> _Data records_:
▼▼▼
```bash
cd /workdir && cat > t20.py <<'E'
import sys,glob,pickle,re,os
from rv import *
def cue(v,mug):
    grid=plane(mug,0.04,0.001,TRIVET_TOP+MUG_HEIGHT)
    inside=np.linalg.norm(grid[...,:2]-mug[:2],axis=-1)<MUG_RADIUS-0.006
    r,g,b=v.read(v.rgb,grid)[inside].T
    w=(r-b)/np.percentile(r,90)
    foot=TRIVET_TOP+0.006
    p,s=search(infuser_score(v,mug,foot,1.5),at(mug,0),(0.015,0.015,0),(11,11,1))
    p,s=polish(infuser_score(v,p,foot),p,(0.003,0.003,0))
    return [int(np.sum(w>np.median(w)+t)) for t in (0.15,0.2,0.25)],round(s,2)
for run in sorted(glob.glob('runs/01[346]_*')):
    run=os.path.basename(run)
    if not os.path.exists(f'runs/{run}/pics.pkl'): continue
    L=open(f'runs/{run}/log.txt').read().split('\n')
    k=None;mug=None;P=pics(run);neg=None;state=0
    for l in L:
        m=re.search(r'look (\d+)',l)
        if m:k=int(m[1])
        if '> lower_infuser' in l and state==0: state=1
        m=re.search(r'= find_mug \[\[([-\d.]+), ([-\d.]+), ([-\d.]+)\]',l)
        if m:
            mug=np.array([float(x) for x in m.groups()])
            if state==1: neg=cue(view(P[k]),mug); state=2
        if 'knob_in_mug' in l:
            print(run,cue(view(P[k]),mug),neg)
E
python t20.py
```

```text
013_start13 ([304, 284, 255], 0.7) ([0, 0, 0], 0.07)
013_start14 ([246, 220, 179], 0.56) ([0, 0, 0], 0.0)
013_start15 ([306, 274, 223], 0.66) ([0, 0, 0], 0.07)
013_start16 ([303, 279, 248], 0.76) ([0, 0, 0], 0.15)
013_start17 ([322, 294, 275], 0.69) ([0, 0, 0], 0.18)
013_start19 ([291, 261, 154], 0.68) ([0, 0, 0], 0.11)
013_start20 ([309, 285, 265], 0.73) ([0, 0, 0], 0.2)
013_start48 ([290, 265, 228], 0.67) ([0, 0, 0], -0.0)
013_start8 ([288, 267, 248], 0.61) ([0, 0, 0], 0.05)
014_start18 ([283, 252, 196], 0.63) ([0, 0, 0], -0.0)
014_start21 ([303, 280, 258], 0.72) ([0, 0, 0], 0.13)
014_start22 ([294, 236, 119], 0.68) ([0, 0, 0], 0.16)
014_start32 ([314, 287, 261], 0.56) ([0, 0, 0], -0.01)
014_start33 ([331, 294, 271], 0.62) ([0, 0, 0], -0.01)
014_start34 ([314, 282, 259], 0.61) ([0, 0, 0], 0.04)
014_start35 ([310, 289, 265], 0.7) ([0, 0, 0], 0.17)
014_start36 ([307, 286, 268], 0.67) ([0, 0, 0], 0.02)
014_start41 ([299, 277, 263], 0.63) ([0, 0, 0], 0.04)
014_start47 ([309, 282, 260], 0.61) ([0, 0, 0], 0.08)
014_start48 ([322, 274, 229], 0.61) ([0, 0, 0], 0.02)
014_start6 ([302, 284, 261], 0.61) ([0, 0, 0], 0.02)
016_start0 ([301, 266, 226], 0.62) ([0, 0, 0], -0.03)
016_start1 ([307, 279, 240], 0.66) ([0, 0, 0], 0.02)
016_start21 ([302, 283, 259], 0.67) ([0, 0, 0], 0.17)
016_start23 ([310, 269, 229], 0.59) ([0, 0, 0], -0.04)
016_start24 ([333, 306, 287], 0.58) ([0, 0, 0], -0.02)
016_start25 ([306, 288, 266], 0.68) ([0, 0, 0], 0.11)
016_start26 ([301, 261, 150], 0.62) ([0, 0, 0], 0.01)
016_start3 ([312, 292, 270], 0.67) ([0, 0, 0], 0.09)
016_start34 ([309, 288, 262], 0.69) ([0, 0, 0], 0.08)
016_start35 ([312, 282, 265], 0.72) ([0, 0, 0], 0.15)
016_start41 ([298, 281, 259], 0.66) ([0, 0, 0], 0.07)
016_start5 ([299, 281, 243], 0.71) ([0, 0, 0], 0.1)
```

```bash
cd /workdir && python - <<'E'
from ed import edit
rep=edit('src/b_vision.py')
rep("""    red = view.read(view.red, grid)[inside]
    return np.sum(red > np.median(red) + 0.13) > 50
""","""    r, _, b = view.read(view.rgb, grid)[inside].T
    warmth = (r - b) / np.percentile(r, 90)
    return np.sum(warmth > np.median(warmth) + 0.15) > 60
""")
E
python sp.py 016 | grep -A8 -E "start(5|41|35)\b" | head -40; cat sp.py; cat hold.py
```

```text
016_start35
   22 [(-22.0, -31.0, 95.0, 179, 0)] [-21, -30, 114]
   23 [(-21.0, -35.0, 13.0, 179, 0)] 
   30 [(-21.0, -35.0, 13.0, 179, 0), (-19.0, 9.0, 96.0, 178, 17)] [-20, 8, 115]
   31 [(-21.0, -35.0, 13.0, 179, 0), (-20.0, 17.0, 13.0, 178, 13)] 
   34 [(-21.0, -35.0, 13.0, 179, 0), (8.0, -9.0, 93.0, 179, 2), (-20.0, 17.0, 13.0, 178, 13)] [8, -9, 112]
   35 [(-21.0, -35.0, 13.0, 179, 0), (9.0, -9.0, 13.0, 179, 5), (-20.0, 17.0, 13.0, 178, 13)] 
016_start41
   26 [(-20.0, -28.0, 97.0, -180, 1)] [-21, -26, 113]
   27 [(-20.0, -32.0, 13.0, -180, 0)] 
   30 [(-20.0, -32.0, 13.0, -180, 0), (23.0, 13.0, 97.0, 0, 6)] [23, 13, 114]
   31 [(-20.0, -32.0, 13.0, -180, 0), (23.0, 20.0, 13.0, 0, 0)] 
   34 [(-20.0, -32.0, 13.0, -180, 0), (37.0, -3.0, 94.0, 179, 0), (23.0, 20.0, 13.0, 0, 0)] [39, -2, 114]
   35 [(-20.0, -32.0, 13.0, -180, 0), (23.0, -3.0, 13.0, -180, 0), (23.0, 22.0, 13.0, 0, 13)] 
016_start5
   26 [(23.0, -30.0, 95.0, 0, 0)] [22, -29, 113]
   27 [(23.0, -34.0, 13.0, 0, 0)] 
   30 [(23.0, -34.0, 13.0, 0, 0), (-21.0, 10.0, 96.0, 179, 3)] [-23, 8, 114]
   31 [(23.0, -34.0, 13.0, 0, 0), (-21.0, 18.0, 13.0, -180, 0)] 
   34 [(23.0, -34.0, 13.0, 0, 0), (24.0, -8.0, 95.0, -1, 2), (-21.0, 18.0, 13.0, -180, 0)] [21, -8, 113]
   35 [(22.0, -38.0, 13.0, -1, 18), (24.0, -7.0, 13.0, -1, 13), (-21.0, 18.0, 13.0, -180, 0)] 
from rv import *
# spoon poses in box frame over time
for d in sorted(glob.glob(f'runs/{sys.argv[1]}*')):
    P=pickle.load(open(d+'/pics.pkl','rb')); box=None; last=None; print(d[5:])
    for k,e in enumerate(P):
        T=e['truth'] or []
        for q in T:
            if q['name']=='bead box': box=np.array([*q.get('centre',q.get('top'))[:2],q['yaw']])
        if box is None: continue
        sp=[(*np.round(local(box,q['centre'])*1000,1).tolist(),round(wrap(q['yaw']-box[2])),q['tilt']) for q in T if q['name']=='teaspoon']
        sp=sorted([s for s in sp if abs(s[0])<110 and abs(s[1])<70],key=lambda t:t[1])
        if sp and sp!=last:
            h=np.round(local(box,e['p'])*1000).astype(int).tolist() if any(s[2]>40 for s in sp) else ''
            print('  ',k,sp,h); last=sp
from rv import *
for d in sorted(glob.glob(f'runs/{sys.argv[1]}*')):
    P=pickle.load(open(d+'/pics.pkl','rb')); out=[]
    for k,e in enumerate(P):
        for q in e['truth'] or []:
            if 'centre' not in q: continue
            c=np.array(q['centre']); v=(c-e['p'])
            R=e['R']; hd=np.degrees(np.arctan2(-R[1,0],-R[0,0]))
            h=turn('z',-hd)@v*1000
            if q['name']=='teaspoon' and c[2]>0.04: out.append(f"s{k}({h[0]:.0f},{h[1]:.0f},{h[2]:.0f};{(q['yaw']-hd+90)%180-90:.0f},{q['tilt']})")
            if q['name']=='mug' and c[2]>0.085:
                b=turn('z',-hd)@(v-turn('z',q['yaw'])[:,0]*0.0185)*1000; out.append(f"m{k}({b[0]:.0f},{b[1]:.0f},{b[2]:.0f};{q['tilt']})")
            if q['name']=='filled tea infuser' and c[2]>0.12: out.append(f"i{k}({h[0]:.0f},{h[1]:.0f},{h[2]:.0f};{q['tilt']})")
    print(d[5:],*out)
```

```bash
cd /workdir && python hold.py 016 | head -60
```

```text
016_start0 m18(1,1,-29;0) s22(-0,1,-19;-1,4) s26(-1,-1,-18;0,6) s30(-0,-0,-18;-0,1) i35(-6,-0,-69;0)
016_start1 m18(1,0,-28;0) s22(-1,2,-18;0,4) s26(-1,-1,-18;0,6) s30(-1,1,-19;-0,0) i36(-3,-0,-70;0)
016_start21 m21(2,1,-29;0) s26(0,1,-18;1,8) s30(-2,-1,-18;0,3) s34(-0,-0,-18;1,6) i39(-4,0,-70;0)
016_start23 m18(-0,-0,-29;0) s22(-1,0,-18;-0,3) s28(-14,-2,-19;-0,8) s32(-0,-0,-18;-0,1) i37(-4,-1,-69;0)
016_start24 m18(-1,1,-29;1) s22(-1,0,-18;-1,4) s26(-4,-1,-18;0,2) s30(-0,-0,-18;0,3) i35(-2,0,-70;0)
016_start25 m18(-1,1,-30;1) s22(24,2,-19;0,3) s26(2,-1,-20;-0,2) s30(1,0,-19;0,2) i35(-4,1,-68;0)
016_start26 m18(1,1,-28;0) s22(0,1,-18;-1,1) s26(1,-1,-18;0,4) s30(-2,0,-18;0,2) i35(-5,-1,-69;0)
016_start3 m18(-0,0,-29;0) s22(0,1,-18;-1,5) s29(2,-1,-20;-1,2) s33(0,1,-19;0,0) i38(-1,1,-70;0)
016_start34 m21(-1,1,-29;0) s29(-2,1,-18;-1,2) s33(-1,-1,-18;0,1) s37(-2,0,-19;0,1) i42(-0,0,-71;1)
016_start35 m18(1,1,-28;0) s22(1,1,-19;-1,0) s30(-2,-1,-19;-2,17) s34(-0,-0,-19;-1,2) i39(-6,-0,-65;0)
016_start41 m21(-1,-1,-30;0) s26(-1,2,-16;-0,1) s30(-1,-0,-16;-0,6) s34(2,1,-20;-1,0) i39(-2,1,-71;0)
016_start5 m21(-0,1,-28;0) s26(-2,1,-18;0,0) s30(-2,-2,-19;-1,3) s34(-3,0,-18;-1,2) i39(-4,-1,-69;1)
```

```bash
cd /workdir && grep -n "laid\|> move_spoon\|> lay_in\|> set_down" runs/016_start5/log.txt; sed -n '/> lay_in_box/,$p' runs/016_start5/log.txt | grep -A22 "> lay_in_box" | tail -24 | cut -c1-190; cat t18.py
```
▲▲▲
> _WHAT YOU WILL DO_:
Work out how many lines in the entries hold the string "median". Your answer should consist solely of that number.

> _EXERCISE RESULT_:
3